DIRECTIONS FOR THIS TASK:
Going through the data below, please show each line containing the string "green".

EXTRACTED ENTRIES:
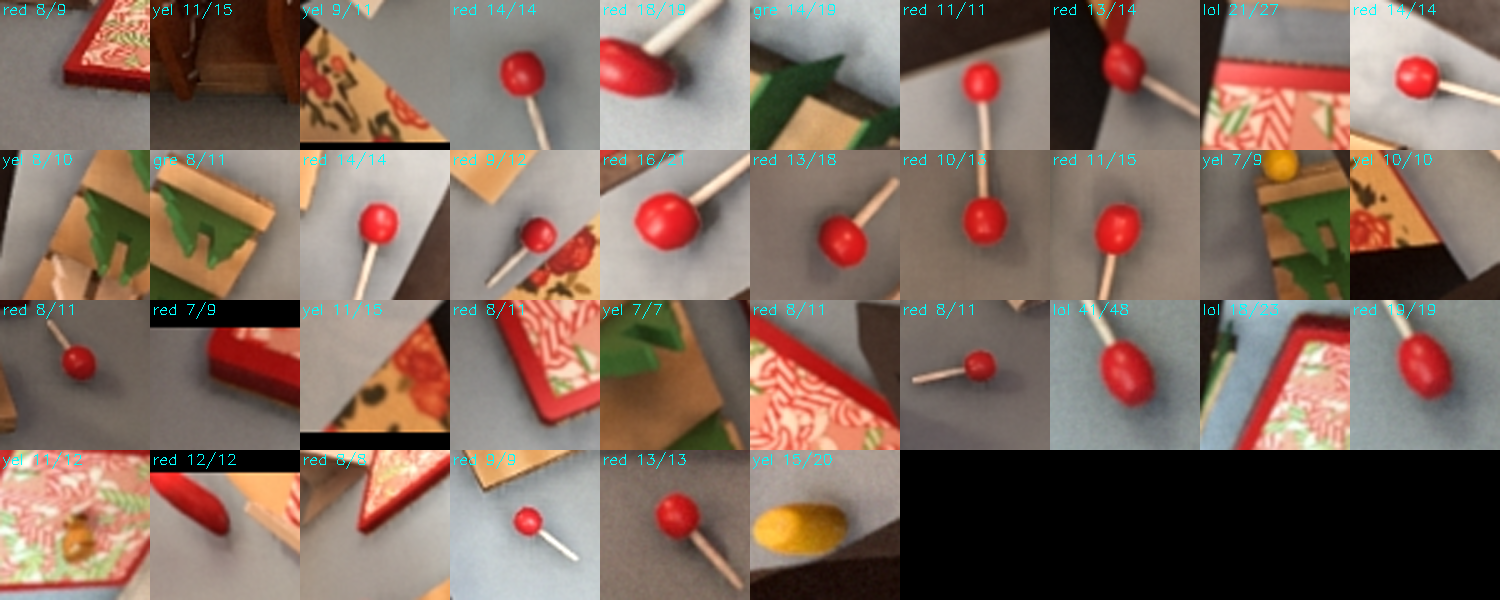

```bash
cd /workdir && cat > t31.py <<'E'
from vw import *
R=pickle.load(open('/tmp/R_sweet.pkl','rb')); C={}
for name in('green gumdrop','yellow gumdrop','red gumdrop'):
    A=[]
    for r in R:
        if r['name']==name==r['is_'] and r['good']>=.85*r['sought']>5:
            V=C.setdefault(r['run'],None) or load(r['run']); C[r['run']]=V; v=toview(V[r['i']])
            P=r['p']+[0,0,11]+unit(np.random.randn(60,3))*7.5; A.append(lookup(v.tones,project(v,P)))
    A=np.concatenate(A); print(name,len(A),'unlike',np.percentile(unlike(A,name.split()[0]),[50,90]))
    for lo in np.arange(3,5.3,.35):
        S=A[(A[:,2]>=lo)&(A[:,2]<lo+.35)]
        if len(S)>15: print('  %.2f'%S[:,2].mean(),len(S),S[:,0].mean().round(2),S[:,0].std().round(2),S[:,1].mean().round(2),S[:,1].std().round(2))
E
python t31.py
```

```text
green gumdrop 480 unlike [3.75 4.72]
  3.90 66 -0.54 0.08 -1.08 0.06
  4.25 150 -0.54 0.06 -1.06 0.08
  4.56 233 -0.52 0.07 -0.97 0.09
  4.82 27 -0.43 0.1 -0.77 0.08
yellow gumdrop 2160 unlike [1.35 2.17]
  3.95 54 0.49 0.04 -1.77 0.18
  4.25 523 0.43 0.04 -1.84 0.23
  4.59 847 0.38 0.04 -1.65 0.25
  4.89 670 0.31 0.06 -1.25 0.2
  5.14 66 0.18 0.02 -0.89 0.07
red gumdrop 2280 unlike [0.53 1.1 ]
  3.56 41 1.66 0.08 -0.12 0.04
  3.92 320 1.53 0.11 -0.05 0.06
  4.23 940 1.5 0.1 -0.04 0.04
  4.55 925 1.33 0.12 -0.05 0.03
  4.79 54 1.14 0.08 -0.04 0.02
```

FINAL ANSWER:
for name in('green gumdrop','yellow gumdrop','red gumdrop'):
green gumdrop 480 unlike [3.75 4.72]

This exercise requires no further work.